Day 2. The swelling is the same or slightly less than the previous day (Day 1). The swelling peaks soon after waking up and subsides slightly throughout the day. Sometimes swelling also spreads to the lower eye-bags even if no plasma aesthetic treatment was carried out on the lower eyelids, this is normal because the upper eyelid communicates with the lower eyelid and some fluid inside the upper eyelid can spread to the eye bags. This is normal, and this undesired swelling of the lower eyelid will subside over the following days.
Day 3. The swelling should start to subside noticeably and the spots where plasma arc was applied will start turning into scabs. The scabs must not be picked and should fall off on their own accord. The discomfort experienced during day1 and day 2 should have subsided dramatically. No further pain should be experienced on the third day following the treatment. For those people who experience eye-bag swelling, this should still be present during the third day.

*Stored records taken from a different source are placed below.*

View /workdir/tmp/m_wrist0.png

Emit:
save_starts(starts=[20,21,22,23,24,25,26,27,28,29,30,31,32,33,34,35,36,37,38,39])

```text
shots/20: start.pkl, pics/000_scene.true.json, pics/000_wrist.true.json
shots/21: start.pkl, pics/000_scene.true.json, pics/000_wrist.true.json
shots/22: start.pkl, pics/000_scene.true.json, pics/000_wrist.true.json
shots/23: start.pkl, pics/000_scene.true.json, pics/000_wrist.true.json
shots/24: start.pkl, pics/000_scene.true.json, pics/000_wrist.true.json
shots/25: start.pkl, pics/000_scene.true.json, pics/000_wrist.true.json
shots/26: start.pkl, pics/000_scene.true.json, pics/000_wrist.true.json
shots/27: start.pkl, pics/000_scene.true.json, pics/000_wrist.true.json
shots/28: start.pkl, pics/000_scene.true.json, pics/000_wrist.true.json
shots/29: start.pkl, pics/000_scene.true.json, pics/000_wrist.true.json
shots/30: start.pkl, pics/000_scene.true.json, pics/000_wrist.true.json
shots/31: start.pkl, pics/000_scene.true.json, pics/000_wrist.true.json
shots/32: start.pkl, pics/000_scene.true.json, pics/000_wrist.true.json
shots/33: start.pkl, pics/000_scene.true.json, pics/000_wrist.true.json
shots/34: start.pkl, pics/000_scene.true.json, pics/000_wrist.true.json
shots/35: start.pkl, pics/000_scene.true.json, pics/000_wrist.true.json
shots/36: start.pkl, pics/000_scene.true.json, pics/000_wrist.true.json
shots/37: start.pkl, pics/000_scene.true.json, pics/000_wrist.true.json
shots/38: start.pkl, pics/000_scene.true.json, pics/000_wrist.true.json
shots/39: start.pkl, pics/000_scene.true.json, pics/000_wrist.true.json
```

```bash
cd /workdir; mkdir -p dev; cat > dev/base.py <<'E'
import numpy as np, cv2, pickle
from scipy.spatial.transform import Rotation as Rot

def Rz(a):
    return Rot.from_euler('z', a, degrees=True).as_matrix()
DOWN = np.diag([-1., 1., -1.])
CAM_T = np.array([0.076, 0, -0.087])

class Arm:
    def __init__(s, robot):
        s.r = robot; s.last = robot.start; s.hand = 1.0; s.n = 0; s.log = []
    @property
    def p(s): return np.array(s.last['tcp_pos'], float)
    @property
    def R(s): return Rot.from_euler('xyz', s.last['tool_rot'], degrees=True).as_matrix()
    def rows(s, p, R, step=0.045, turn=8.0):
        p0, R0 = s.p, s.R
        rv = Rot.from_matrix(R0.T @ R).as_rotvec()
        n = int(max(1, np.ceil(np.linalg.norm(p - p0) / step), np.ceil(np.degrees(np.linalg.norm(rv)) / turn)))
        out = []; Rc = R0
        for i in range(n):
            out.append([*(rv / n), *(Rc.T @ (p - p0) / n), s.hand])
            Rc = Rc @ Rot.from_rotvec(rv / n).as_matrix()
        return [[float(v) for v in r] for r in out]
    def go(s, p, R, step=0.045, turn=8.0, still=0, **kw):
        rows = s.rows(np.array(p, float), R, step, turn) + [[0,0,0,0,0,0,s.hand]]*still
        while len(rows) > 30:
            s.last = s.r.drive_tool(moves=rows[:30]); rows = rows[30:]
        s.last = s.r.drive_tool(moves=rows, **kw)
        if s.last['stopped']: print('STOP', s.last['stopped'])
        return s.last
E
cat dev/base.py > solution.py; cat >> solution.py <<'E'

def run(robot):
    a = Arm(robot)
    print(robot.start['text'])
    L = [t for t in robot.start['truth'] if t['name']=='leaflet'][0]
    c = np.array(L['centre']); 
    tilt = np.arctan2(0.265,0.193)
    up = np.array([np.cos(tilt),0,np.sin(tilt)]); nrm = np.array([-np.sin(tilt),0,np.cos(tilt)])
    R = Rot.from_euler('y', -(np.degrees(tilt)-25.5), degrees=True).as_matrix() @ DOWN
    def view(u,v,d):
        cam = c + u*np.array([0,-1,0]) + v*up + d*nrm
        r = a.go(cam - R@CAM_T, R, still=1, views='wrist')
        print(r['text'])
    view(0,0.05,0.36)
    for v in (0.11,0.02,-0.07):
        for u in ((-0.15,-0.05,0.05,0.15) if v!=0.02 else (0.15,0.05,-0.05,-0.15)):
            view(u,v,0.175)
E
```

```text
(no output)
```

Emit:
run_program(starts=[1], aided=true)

Day 4. No discomfort or pain should be felt fourth following the treatment. Some residual minor swelling can still be on the upper eyelids.
Day 5. Most swelling should have subsided, and some scabs may still be present. The minor swelling on the eye bags should have almost subsided.
Day 6. The scabs should have started to fall off. In most cases during Day 6 people will struggle to tell whether any aesthetic treatment has ever been performed.
Day 7. Almost all scabs should have fallen off. At this point, it is ok to start to apply makeup as usual.
Week 2. The area, although it has healed, may feel more tender and look pinker than usual and people may experience a stinging sensation while applying creams or washing normally.
Week 3 and 4. They still may be slightly tender and pinker than the rest of the area.
Month 2. Tenderness should have subsided, and the area should have fully blended with the surrounding skin.